Analytical sensitivity and elasticity analysis

• we already did this!

• measure how different vital rates affect pop growth if changed by very small and equal amounts

  • say nothing about how vital rates actually change in nature or under management! (variability in a vital rate)

Can build uncertainty into sensitivity analysis with a “life-stage simulation analysis”

Know what this is but don’t need to know how to do it.

1. create thousands of what if scenarios

2. Draw vital rates from distributions derived from field data

3. simulate 100s of pop matrices from the vital rates

4. summarize growth rate, vital rates, SSD from the simulated matrices

5. regress lambda values from matrices against each vital rate to look at how much of the variation in growth rate is explained by variation in that vital rate (largest R²)
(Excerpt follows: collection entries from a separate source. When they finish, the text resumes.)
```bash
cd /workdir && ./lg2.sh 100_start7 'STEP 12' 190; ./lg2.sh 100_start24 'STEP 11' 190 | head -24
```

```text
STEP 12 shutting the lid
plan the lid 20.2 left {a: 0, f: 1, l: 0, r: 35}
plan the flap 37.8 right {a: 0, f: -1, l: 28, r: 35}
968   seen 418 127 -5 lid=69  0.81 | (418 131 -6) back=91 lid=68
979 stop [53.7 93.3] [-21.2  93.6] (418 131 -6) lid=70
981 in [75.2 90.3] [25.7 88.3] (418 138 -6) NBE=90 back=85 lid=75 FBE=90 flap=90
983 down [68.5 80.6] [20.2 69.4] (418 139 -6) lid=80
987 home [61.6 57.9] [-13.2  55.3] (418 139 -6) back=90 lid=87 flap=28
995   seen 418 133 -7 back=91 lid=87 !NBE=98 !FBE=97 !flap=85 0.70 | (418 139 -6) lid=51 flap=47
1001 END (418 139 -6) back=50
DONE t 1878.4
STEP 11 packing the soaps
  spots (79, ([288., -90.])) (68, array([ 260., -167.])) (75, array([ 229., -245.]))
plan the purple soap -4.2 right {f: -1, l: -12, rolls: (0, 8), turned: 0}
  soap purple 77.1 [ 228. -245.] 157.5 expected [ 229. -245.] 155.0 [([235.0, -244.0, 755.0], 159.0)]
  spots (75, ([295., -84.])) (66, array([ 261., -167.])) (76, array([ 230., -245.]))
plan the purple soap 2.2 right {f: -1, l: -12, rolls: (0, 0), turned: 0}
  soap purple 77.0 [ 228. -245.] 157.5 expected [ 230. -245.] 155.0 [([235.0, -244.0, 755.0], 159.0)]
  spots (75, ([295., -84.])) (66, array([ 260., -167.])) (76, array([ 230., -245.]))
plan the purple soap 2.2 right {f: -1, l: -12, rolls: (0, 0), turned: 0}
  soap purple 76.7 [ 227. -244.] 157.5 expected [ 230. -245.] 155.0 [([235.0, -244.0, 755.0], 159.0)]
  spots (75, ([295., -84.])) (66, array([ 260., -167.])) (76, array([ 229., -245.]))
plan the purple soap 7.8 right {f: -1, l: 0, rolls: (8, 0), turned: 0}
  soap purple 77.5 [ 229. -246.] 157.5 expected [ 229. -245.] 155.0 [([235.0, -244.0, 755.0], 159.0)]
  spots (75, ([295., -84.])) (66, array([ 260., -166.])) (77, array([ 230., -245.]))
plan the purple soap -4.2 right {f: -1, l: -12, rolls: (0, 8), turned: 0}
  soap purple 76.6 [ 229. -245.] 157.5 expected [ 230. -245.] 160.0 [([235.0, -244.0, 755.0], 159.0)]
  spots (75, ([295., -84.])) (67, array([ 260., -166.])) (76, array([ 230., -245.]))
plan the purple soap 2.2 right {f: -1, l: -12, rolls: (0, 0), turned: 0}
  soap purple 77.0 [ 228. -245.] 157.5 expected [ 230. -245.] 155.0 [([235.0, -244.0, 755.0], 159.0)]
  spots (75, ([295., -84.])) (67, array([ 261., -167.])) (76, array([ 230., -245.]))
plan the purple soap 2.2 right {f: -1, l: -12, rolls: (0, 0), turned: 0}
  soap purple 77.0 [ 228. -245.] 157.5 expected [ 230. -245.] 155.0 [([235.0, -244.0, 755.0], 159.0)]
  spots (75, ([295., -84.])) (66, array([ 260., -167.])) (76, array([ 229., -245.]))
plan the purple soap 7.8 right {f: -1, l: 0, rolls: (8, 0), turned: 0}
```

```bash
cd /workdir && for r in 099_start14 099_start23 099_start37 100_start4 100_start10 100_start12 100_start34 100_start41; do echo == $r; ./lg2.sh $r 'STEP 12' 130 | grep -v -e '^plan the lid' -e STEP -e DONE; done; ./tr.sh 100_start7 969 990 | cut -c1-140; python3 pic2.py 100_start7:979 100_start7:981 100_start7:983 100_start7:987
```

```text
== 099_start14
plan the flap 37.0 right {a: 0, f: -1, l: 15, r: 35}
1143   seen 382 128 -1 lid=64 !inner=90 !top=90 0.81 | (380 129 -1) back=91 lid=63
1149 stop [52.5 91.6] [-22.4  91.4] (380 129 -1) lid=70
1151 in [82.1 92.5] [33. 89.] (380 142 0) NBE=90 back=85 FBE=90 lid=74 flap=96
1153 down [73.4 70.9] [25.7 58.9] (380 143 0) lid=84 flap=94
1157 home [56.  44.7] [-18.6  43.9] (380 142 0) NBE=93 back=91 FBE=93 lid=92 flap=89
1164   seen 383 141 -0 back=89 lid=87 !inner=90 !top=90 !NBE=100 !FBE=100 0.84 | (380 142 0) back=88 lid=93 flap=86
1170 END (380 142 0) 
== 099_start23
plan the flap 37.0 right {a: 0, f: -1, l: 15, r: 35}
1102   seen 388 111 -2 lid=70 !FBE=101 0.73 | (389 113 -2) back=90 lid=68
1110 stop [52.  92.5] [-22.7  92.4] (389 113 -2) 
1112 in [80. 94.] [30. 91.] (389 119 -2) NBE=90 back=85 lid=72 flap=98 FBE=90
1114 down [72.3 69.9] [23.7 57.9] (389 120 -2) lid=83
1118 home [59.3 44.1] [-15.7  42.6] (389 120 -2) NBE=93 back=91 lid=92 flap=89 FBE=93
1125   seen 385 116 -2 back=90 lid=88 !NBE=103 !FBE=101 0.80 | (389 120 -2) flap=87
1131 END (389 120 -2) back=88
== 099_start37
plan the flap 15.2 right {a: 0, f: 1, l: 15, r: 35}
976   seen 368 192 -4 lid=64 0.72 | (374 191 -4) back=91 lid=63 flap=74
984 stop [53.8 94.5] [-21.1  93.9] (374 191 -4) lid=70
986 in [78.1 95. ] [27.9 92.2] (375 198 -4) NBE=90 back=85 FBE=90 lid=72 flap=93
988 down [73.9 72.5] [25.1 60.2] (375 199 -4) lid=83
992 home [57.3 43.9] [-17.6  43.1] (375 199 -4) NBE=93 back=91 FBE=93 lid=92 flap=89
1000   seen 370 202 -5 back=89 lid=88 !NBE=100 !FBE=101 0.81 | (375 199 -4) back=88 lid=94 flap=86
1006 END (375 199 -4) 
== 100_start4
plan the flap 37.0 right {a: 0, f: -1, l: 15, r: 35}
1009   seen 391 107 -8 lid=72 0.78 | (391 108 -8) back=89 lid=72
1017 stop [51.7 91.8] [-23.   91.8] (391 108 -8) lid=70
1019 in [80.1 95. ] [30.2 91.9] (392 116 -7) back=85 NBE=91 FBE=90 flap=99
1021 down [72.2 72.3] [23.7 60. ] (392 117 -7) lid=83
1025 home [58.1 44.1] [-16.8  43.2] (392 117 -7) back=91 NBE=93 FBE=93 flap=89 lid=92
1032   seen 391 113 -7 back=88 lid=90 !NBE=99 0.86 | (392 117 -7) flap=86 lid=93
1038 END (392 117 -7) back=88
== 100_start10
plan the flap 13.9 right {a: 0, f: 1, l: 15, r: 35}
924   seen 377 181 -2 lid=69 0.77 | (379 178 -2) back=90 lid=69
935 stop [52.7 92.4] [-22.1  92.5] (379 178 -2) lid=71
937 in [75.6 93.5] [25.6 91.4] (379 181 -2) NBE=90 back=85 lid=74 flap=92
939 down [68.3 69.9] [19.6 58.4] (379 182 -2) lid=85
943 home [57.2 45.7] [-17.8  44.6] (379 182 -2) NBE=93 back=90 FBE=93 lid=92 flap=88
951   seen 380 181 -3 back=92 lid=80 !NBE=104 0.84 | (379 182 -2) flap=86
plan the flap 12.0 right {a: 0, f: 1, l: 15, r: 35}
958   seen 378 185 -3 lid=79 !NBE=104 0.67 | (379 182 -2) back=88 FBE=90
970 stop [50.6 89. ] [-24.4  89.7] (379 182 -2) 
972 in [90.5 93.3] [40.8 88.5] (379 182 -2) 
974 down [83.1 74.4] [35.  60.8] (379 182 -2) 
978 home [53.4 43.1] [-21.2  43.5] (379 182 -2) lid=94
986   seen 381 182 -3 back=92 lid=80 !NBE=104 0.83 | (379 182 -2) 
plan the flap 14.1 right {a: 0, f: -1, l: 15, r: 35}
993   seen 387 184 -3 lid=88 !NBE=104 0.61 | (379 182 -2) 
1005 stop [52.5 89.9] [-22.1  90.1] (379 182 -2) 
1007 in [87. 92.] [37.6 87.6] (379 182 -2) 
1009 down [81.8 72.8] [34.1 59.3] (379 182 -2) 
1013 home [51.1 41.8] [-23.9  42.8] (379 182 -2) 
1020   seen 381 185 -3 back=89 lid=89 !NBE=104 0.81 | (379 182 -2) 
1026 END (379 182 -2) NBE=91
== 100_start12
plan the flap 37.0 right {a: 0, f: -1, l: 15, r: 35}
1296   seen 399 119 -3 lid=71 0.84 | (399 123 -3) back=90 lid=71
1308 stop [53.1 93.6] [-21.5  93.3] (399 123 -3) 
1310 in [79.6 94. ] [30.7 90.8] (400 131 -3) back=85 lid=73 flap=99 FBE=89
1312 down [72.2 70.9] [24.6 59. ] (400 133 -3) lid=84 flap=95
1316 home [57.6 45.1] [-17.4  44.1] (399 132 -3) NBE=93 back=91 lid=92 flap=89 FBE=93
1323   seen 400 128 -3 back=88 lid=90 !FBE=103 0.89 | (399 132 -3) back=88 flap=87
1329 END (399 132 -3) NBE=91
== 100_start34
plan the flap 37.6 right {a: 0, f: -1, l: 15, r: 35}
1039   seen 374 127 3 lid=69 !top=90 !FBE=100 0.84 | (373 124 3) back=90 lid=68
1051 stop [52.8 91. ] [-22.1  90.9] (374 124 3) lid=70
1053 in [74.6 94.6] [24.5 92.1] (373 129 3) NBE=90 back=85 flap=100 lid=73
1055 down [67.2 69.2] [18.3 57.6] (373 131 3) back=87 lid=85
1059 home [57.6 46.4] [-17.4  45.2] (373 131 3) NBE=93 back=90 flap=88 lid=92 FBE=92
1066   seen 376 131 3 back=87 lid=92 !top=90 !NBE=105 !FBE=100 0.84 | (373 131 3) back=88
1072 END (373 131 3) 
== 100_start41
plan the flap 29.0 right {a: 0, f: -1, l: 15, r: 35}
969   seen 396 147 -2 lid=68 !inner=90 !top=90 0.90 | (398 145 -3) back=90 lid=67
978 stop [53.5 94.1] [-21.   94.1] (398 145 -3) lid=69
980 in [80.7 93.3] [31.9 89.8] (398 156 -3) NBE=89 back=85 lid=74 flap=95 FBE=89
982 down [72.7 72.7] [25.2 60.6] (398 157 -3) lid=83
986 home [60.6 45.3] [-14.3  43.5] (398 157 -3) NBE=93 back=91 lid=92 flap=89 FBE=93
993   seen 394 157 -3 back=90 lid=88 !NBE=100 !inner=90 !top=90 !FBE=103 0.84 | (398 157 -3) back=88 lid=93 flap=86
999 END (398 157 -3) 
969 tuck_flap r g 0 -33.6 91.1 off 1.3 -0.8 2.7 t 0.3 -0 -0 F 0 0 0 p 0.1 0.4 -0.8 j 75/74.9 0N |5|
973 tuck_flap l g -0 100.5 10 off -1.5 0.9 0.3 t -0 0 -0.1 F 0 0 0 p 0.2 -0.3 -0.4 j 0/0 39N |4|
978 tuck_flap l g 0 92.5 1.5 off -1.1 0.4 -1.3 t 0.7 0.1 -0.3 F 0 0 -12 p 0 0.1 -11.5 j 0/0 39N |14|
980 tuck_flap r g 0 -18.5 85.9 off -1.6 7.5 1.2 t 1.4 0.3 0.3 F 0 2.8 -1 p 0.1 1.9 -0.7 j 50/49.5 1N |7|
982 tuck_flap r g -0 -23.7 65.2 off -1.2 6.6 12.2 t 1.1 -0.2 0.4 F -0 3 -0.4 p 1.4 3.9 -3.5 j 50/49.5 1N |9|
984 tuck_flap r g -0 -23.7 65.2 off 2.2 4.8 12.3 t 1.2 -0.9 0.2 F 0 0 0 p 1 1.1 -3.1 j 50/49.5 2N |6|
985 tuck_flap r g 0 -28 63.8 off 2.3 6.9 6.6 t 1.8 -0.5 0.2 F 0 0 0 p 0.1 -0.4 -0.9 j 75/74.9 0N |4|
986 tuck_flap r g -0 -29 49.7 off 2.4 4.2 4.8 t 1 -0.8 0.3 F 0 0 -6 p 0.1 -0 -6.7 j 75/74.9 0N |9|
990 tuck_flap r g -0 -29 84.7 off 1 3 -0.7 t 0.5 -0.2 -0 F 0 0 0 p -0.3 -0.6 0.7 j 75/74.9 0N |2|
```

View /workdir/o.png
Case Study: Red cockaded woodpeckers (RCW)

RCW management actions determined from a clever matrix model

• used management relevant manual perturbations

Management Actions

1. Remove invaders: remove cavity invaders such as flying squirrels and other woodpecker species that inhabit red-cockaded woodpecker nest cavities, increasing woodpecker fecundity.
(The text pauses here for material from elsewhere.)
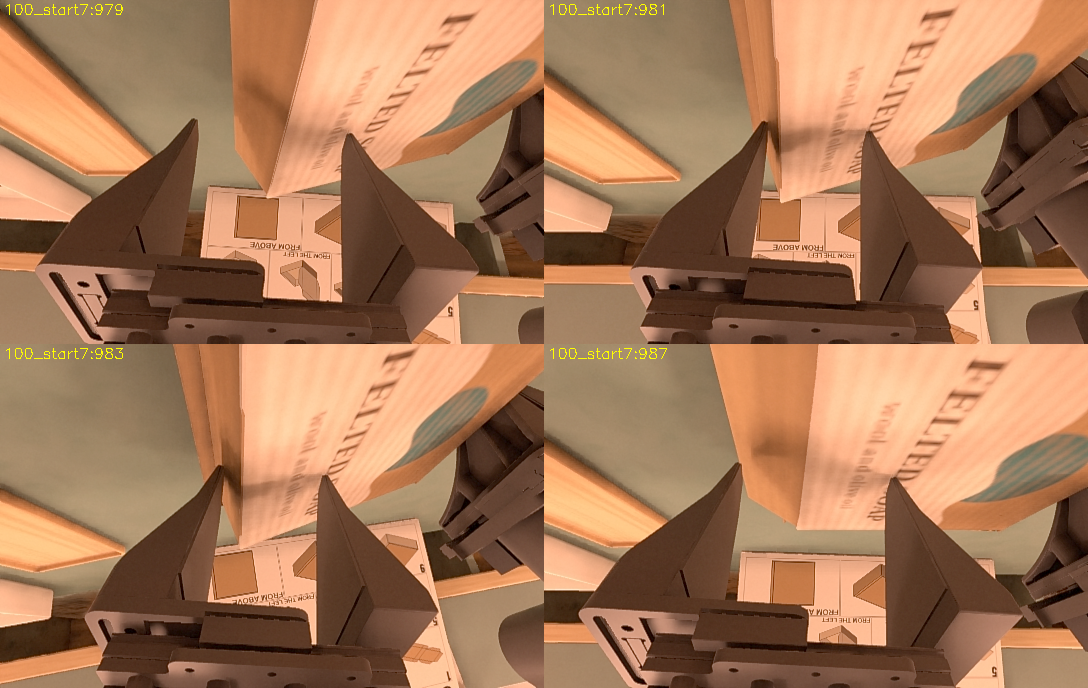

2. Female translocation: capture and relocate female red-cockaded woodpecker fledglings to solitary male territories, causing more solitary males to become breeders.

3. Cavities in occupied territories: drill cavities in existing territories, increasing the fecundity of breeders and the probability that fledglings become helpers while decreasing the chance that fledglings become breeders.

4. Cavities in unoccupied territories: increase new territories by drilling artificial cavities in unused yet suitable habitat and by reducing hardwood understory. This action should increase both fledgling-to-breeder and helper-to-breeder transitions while decreasing fledgling mortality.

Used manual perturbations combined with elasticity analysis…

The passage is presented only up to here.